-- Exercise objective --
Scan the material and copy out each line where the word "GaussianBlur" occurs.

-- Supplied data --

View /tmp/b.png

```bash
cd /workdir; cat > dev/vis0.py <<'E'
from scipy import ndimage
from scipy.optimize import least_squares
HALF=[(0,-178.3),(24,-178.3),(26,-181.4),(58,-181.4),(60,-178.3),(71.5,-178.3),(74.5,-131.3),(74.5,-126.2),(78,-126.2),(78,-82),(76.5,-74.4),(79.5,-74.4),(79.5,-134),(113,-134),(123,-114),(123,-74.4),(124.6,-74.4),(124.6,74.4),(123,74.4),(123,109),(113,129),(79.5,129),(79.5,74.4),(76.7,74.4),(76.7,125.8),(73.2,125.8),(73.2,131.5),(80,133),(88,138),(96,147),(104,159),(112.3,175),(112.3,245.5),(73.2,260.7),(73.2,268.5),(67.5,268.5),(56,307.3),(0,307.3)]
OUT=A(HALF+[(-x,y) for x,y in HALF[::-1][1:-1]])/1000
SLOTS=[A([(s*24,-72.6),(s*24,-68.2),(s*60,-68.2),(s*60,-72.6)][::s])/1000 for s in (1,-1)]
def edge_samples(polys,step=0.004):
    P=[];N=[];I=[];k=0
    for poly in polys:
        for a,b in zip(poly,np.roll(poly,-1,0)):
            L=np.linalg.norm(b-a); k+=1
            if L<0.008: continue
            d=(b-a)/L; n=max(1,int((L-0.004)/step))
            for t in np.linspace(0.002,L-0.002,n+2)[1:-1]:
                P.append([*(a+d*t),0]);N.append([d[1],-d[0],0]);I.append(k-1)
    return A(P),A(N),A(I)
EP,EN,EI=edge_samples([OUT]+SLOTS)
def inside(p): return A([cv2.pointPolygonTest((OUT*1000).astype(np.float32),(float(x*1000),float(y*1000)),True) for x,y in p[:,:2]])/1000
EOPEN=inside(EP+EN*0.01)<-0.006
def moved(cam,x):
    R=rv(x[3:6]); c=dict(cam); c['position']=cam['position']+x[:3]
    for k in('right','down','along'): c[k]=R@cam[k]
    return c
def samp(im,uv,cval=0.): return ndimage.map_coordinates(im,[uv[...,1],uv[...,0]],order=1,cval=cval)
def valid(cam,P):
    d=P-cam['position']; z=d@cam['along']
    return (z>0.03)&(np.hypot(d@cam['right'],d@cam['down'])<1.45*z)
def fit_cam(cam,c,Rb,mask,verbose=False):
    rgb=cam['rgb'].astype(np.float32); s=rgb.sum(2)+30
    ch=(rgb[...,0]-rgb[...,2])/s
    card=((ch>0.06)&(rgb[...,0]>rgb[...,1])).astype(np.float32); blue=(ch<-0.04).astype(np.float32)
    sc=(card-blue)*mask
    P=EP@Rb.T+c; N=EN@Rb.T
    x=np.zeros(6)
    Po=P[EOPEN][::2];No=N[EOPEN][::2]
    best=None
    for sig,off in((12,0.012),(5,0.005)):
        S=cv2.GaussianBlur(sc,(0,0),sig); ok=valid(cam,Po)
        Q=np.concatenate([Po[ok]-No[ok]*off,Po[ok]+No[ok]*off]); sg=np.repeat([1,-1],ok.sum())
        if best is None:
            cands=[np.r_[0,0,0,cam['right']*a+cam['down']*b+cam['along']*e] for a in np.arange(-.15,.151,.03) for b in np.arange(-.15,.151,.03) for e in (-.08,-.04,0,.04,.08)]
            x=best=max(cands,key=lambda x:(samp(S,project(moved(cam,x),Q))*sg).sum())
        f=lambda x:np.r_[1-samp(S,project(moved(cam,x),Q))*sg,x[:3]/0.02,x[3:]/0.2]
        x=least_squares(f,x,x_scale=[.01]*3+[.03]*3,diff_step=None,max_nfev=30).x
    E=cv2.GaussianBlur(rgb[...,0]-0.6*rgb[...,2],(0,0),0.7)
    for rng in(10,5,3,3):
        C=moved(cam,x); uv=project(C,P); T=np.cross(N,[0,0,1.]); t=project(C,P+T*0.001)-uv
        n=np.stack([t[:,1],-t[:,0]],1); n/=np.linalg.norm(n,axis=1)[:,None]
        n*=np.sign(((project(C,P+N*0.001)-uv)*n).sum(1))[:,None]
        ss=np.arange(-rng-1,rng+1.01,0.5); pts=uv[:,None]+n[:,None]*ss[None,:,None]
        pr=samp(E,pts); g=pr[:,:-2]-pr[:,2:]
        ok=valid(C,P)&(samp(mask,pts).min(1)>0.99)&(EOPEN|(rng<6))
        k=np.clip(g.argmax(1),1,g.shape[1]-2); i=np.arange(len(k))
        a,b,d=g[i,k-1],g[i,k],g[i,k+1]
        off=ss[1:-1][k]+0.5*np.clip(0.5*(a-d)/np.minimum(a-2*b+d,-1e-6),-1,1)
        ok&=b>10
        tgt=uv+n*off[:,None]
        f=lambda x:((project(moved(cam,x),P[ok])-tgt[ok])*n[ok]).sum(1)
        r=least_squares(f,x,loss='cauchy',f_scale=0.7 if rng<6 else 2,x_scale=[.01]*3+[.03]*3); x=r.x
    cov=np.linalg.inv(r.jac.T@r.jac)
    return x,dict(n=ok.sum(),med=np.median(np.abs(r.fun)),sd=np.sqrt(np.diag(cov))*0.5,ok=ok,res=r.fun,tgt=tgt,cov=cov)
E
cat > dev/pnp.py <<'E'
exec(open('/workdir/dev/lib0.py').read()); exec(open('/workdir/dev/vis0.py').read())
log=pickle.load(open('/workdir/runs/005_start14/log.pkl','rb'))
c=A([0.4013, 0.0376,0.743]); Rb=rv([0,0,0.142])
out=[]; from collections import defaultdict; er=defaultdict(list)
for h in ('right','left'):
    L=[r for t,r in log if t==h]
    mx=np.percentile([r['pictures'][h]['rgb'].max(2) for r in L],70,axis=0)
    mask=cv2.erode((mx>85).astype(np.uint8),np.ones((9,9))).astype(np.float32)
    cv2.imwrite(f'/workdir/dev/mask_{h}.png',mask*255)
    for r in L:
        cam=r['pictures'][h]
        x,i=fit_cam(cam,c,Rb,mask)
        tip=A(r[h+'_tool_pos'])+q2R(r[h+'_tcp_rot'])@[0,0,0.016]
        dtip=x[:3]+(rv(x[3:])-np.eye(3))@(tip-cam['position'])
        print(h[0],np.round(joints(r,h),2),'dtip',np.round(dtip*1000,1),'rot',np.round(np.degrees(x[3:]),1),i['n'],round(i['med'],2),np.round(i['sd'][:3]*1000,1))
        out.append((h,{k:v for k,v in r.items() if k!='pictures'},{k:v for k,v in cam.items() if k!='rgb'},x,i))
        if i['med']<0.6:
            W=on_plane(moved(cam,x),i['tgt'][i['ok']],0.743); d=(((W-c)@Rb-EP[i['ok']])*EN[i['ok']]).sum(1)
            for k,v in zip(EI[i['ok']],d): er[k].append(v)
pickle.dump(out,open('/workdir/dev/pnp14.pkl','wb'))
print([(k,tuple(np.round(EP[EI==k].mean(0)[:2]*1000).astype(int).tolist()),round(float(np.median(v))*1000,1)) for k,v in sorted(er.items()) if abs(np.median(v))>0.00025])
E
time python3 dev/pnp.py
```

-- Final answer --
        S=cv2.GaussianBlur(sc,(0,0),sig); ok=valid(cam,Po)
    E=cv2.GaussianBlur(rgb[...,0]-0.6*rgb[...,2],(0,0),0.7)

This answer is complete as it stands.